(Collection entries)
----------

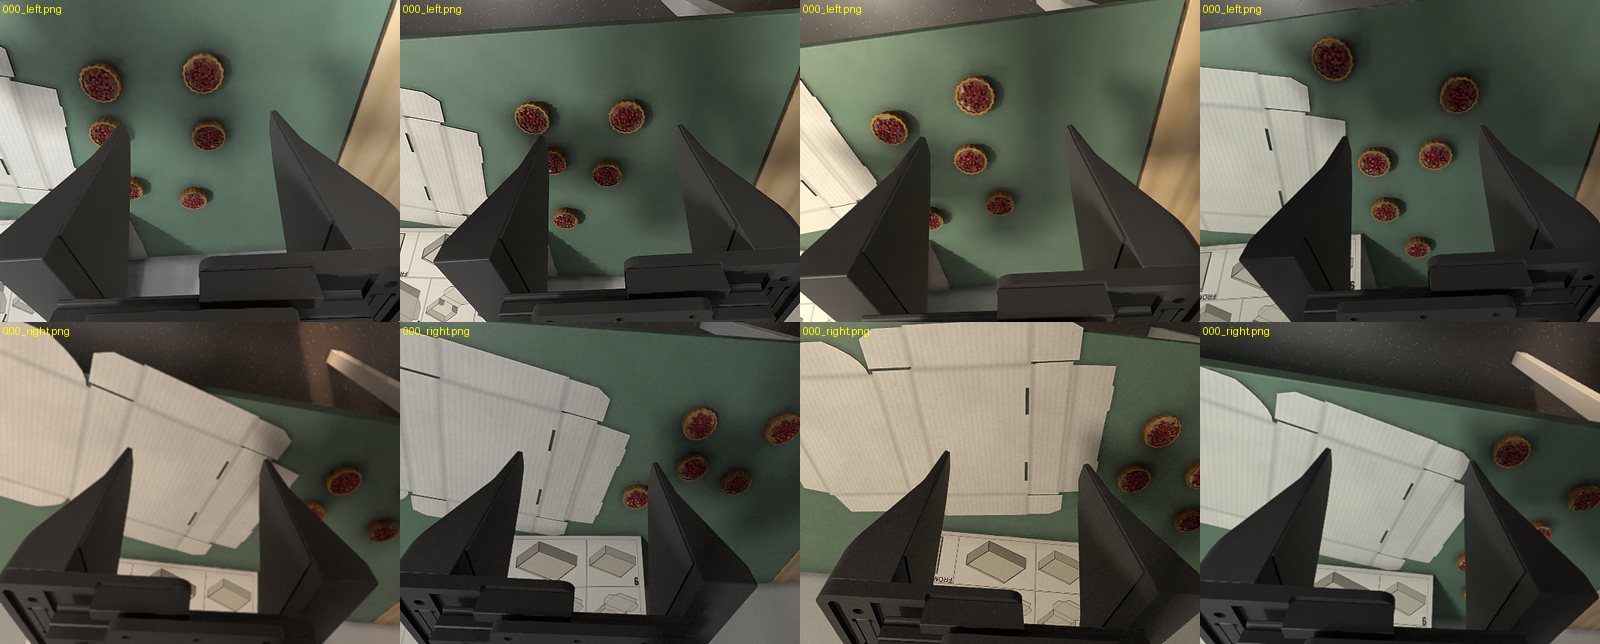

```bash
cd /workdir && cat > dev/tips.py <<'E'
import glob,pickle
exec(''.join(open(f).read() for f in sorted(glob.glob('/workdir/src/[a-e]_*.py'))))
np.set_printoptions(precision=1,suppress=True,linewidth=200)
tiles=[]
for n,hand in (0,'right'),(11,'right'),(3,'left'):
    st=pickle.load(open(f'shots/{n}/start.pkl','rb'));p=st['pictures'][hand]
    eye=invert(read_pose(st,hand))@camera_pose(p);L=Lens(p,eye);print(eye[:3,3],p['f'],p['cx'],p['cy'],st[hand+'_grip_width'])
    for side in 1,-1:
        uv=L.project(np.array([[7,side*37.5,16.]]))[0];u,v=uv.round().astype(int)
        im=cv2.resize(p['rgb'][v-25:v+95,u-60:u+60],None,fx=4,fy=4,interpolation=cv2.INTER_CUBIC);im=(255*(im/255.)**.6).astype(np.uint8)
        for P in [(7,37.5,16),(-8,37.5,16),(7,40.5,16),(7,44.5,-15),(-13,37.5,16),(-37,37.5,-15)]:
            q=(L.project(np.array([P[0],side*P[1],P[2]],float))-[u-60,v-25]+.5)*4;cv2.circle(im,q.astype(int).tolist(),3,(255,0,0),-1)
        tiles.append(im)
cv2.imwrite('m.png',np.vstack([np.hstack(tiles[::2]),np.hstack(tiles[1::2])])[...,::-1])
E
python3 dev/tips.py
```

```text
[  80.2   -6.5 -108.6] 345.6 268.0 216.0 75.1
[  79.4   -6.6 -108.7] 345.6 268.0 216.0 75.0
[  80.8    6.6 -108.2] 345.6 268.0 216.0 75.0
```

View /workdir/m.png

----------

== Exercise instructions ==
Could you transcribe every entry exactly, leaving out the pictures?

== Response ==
```bash
cd /workdir && cat > dev/tips.py <<'E'
import glob,pickle
exec(''.join(open(f).read() for f in sorted(glob.glob('/workdir/src/[a-e]_*.py'))))
np.set_printoptions(precision=1,suppress=True,linewidth=200)
tiles=[]
for n,hand in (0,'right'),(11,'right'),(3,'left'):
    st=pickle.load(open(f'shots/{n}/start.pkl','rb'));p=st['pictures'][hand]
    eye=invert(read_pose(st,hand))@camera_pose(p);L=Lens(p,eye);print(eye[:3,3],p['f'],p['cx'],p['cy'],st[hand+'_grip_width'])
    for side in 1,-1:
        uv=L.project(np.array([[7,side*37.5,16.]]))[0];u,v=uv.round().astype(int)
        im=cv2.resize(p['rgb'][v-25:v+95,u-60:u+60],None,fx=4,fy=4,interpolation=cv2.INTER_CUBIC);im=(255*(im/255.)**.6).astype(np.uint8)
        for P in [(7,37.5,16),(-8,37.5,16),(7,40.5,16),(7,44.5,-15),(-13,37.5,16),(-37,37.5,-15)]:
            q=(L.project(np.array([P[0],side*P[1],P[2]],float))-[u-60,v-25]+.5)*4;cv2.circle(im,q.astype(int).tolist(),3,(255,0,0),-1)
        tiles.append(im)
cv2.imwrite('m.png',np.vstack([np.hstack(tiles[::2]),np.hstack(tiles[1::2])])[...,::-1])
E
python3 dev/tips.py
```

```text
[  80.2   -6.5 -108.6] 345.6 268.0 216.0 75.1
[  79.4   -6.6 -108.7] 345.6 268.0 216.0 75.0
[  80.8    6.6 -108.2] 345.6 268.0 216.0 75.0
```

View /workdir/m.png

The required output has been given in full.